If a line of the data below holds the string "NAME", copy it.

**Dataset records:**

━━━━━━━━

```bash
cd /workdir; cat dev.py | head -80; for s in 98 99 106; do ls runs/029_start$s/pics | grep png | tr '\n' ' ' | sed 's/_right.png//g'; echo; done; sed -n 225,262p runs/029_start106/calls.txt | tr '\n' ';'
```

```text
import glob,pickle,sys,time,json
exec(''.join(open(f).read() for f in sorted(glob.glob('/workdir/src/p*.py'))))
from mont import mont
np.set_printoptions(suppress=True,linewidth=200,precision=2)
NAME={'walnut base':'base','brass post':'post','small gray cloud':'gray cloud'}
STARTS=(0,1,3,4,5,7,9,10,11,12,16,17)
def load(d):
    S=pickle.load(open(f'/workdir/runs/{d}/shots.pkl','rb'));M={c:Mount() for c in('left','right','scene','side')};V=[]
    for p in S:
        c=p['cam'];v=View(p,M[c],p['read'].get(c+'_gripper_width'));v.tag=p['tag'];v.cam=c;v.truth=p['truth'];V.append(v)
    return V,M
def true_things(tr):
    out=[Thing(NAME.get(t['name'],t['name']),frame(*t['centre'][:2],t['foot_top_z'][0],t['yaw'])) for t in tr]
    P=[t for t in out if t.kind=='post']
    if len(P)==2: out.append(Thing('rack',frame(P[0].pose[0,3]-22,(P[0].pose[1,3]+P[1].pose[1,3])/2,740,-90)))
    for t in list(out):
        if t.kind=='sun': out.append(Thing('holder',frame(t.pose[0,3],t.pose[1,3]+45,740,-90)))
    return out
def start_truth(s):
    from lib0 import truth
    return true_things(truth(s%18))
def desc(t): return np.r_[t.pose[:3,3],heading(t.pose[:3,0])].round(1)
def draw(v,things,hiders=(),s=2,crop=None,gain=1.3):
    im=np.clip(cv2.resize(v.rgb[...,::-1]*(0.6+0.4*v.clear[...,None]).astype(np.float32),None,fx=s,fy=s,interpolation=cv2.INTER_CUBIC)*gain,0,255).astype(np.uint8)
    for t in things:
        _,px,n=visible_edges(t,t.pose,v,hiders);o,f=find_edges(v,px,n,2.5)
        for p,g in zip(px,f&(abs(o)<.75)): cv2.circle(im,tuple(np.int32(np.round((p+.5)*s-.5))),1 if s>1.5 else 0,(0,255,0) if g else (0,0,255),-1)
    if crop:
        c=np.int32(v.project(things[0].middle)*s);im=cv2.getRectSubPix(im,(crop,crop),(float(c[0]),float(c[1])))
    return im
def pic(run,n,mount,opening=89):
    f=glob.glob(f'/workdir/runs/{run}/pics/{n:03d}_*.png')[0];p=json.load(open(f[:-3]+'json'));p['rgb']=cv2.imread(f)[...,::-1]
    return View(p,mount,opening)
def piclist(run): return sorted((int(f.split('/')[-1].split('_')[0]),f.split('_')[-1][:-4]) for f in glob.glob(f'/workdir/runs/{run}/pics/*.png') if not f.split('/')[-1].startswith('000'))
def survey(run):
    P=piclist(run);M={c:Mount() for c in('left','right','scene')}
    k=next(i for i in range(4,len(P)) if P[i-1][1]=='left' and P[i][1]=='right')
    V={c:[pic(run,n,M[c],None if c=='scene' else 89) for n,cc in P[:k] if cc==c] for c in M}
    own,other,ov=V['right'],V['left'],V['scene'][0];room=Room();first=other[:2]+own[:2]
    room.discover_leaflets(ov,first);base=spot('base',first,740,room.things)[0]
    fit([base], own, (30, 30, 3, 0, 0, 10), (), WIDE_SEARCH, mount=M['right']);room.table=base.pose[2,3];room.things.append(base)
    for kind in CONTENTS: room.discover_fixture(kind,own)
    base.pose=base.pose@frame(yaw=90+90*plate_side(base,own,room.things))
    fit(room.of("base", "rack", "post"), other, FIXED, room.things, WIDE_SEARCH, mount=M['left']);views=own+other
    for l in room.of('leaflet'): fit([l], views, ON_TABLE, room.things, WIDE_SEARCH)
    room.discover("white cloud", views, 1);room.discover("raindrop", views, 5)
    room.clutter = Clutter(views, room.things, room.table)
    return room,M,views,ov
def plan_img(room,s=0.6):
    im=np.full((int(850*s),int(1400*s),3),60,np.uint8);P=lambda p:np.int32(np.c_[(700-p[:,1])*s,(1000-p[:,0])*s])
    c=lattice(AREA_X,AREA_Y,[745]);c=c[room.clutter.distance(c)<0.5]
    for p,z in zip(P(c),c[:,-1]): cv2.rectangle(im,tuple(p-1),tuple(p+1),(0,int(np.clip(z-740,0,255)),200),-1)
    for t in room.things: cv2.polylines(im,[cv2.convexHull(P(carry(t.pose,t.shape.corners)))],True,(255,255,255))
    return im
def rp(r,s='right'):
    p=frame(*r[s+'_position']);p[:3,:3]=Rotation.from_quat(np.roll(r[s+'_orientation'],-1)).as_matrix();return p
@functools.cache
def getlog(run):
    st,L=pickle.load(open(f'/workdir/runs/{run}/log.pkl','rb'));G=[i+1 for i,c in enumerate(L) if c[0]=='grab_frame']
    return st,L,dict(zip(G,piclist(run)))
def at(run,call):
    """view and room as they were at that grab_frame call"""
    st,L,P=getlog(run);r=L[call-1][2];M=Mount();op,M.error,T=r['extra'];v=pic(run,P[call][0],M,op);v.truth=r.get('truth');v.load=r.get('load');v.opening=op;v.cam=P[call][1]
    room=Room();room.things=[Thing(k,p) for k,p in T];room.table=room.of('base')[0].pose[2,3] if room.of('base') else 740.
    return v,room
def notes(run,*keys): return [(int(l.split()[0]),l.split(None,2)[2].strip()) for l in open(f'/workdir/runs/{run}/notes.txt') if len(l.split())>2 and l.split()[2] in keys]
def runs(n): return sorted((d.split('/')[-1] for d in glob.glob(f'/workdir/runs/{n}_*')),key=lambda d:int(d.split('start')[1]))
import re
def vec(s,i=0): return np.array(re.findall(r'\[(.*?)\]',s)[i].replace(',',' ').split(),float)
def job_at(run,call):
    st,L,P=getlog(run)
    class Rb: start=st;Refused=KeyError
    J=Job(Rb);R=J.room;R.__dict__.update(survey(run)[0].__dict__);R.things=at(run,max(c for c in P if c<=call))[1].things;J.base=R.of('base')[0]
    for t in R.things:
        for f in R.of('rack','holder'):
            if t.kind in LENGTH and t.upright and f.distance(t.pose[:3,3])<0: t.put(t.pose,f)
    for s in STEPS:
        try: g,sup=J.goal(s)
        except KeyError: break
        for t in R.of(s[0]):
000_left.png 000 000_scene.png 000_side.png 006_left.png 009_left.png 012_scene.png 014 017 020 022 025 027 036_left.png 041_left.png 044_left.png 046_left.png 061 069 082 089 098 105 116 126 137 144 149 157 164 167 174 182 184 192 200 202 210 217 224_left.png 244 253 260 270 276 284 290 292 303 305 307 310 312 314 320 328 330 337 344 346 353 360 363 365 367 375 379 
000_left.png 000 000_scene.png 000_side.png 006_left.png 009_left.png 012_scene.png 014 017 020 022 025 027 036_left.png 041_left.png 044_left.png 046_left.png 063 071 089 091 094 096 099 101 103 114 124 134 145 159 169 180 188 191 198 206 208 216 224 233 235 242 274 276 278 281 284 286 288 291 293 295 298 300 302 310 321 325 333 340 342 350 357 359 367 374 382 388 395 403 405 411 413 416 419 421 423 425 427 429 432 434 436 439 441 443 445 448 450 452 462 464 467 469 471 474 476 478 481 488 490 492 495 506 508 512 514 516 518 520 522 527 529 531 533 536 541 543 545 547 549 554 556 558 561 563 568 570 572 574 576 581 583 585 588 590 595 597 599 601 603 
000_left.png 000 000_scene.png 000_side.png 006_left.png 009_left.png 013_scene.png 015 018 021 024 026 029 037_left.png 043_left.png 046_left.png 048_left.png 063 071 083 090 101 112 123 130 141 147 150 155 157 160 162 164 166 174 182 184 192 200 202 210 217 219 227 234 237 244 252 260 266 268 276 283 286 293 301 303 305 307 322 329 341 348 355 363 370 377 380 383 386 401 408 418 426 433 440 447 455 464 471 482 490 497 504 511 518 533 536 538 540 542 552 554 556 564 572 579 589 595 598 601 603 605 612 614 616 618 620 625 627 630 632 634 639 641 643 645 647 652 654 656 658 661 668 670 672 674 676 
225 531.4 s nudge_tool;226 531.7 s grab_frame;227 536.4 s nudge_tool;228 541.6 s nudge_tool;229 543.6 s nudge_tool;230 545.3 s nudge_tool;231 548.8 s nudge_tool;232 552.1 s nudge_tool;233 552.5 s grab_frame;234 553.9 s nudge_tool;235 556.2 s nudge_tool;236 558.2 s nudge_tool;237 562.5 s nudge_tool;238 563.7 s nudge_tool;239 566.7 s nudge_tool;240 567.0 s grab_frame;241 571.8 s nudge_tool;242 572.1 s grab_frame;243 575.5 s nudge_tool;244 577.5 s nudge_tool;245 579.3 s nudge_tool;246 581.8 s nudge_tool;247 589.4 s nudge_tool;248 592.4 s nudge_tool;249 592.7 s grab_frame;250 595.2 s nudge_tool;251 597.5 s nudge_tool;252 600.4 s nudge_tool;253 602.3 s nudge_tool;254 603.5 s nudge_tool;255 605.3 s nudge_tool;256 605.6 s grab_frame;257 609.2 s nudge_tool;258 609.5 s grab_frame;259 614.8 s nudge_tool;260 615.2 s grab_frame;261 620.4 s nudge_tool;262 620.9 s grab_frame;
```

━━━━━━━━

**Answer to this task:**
NAME={'walnut base':'base','brass post':'post','small gray cloud':'gray cloud'}
    out=[Thing(NAME.get(t['name'],t['name']),frame(*t['centre'][:2],t['foot_top_z'][0],t['yaw'])) for t in tr]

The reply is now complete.